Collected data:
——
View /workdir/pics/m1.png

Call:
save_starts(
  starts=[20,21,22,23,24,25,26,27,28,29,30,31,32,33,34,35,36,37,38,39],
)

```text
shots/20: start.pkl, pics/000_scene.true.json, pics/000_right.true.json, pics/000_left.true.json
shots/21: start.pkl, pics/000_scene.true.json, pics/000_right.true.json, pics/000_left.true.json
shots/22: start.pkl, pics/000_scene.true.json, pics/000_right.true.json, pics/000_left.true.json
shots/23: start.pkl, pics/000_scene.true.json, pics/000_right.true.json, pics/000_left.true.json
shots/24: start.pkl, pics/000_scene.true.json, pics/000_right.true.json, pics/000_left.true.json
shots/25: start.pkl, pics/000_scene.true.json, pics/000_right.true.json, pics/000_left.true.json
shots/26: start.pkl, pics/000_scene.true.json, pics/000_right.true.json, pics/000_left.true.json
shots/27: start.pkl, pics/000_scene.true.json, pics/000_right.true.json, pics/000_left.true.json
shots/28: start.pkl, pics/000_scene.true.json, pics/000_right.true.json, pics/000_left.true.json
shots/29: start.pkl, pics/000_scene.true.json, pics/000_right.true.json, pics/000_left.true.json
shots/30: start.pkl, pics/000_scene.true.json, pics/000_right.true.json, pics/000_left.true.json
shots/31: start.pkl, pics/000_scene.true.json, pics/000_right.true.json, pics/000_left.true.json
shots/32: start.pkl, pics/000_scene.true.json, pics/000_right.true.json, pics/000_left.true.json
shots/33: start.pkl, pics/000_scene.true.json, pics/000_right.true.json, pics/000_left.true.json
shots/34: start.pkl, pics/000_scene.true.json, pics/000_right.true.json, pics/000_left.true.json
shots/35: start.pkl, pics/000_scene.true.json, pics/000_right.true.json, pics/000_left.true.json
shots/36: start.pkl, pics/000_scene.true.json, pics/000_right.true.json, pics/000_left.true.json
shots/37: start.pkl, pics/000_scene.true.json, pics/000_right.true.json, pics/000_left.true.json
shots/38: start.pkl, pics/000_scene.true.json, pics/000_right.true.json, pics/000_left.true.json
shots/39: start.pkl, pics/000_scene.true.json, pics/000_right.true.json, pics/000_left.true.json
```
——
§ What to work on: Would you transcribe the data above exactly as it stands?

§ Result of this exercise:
View /workdir/pics/m1.png

Call:
save_starts(
  starts=[20,21,22,23,24,25,26,27,28,29,30,31,32,33,34,35,36,37,38,39],
)

```text
shots/20: start.pkl, pics/000_scene.true.json, pics/000_right.true.json, pics/000_left.true.json
shots/21: start.pkl, pics/000_scene.true.json, pics/000_right.true.json, pics/000_left.true.json
shots/22: start.pkl, pics/000_scene.true.json, pics/000_right.true.json, pics/000_left.true.json
shots/23: start.pkl, pics/000_scene.true.json, pics/000_right.true.json, pics/000_left.true.json
shots/24: start.pkl, pics/000_scene.true.json, pics/000_right.true.json, pics/000_left.true.json
shots/25: start.pkl, pics/000_scene.true.json, pics/000_right.true.json, pics/000_left.true.json
shots/26: start.pkl, pics/000_scene.true.json, pics/000_right.true.json, pics/000_left.true.json
shots/27: start.pkl, pics/000_scene.true.json, pics/000_right.true.json, pics/000_left.true.json
shots/28: start.pkl, pics/000_scene.true.json, pics/000_right.true.json, pics/000_left.true.json
shots/29: start.pkl, pics/000_scene.true.json, pics/000_right.true.json, pics/000_left.true.json
shots/30: start.pkl, pics/000_scene.true.json, pics/000_right.true.json, pics/000_left.true.json
shots/31: start.pkl, pics/000_scene.true.json, pics/000_right.true.json, pics/000_left.true.json
shots/32: start.pkl, pics/000_scene.true.json, pics/000_right.true.json, pics/000_left.true.json
shots/33: start.pkl, pics/000_scene.true.json, pics/000_right.true.json, pics/000_left.true.json
shots/34: start.pkl, pics/000_scene.true.json, pics/000_right.true.json, pics/000_left.true.json
shots/35: start.pkl, pics/000_scene.true.json, pics/000_right.true.json, pics/000_left.true.json
shots/36: start.pkl, pics/000_scene.true.json, pics/000_right.true.json, pics/000_left.true.json
shots/37: start.pkl, pics/000_scene.true.json, pics/000_right.true.json, pics/000_left.true.json
shots/38: start.pkl, pics/000_scene.true.json, pics/000_right.true.json, pics/000_left.true.json
shots/39: start.pkl, pics/000_scene.true.json, pics/000_right.true.json, pics/000_left.true.json
```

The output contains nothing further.